Ces aides sporadiques des ONG ne peuvent pallier le manque criard d'infrastructures socioéconomiques à Koira-Tégui. "Nous ne disposons que d'un seul centre de santé intégré et de six écoles primaires qui n'arrivent pas à satisfaire nos besoins", assure le chef Daouda Amadou.
Le paludisme constitue la première cause de mortalité. Sa période de haute prévalence est l'hivernage allant de juin à octobre. Le choléra et la méningite également prélèvent leur butin humain chaque année. Avec l'harmattan, les patients souffrent aussi d'affections respiratoires. Toutefois, "Malgré le fait que la prostitution soit hautement pratiquée dans le village, les habitants refusent de faire le dépistage. Or le VIH-Sida progresse", déplore le major du centre de santé, Moussa Larabou. Son centre de santé offre deux types de prise en charge. La première est gratuite car subventionnée par l'Etat nigérien. Elle concerne les enfants de 0 à 5 ans. La deuxième exige de chaque patient la somme de 950 F CFA. Le payement de cette somme donne droit à un traitement, s'il est disponible. "Ces prestations ont commencé en août 2007 et en septembre de cette même année, il y a eu rupture. Depuis cette période, nous n'avons plus eu de renouvellement de stocks de médicaments, ni reçu un centime de l'Etat", précise le major Moussa Larabou.
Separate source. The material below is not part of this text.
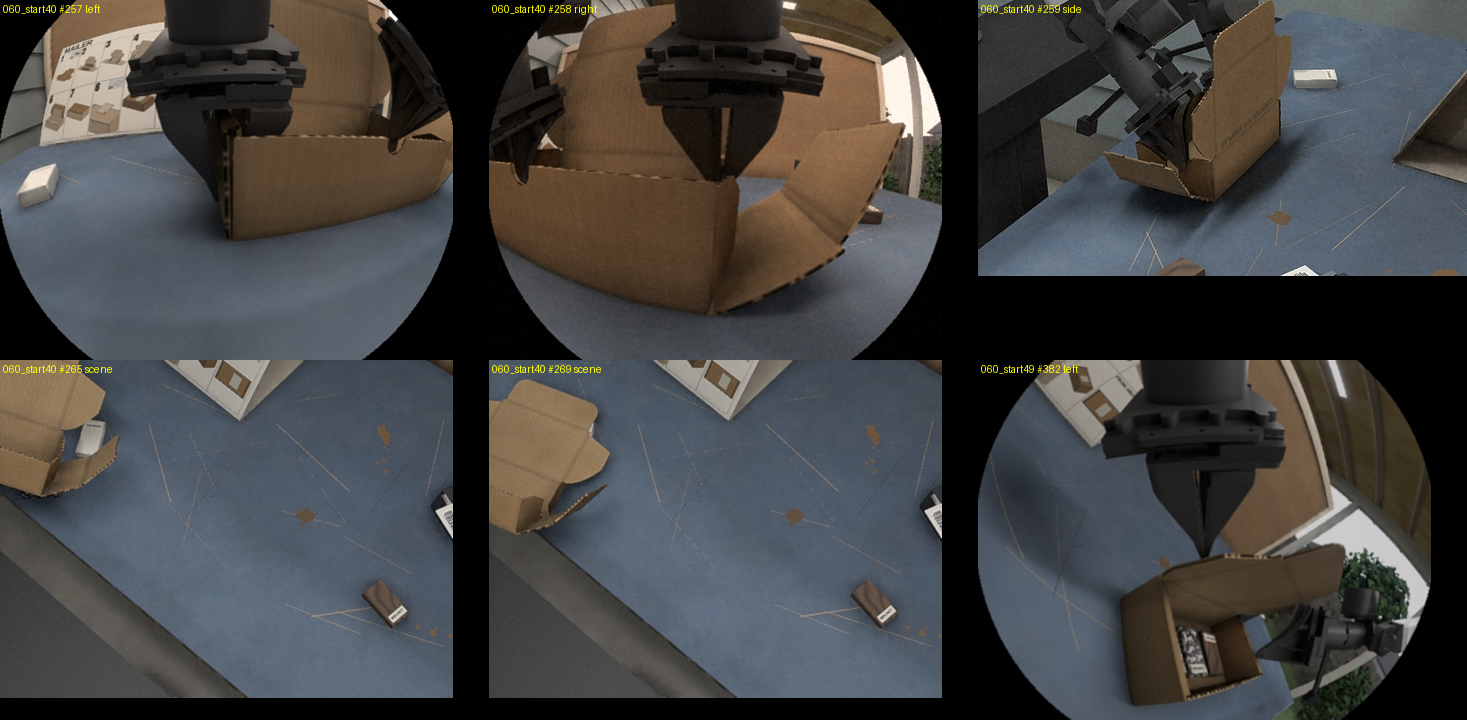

Accouchements sans gants par des matrones mal voyantes

Ce gros village de plus de 100 000 âmes ne dispose pas de maternité. Les femmes accouchent à la maison. Or "Il y a par mois environ 200 accouchements à domicile. Ces accouchements sont assurés par des matrones et le plus souvent ces enfants n'ont pas d'extrait de naissance", confie le major. Ces matrones dont l'âge moyen est de 65 ans sont au nombre de 15. Elles ont reçu leur dernière formation d'accoucheuse en 1995. Puis depuis, plus rien. "Elles ignorent tout des nouvelles techniques telles l'usage des gants ou les moyens utilisés pour éviter la transmission mère-enfant pour les mères séropositives. Ici, cette contamination est très fréquente", déplore un agent.
Malgré leur vieillesse doublée des problèmes de vision, les matrones sont toujours sollicitées par les populations. Elles ne perçoivent pas de salaires, toutefois, leur revenu dépend de la générosité des personnes assistées : 1000 F CFA, un savon ou un pagne… Le vœu du major Moussa Larabou est de voir ce gros village disposer d'une maternité fonctionnelle, d'un service moderne d'eau et d'un service de police pour soulager le chef suprême du village, car lorsqu'il n'arrive pas à concilier les conflits entre agriculteurs et éleveurs et les mésententes conjugaux, il les réfère à la police nationale située au centre-ville de Niamey qui est un peu éloigné du quartier.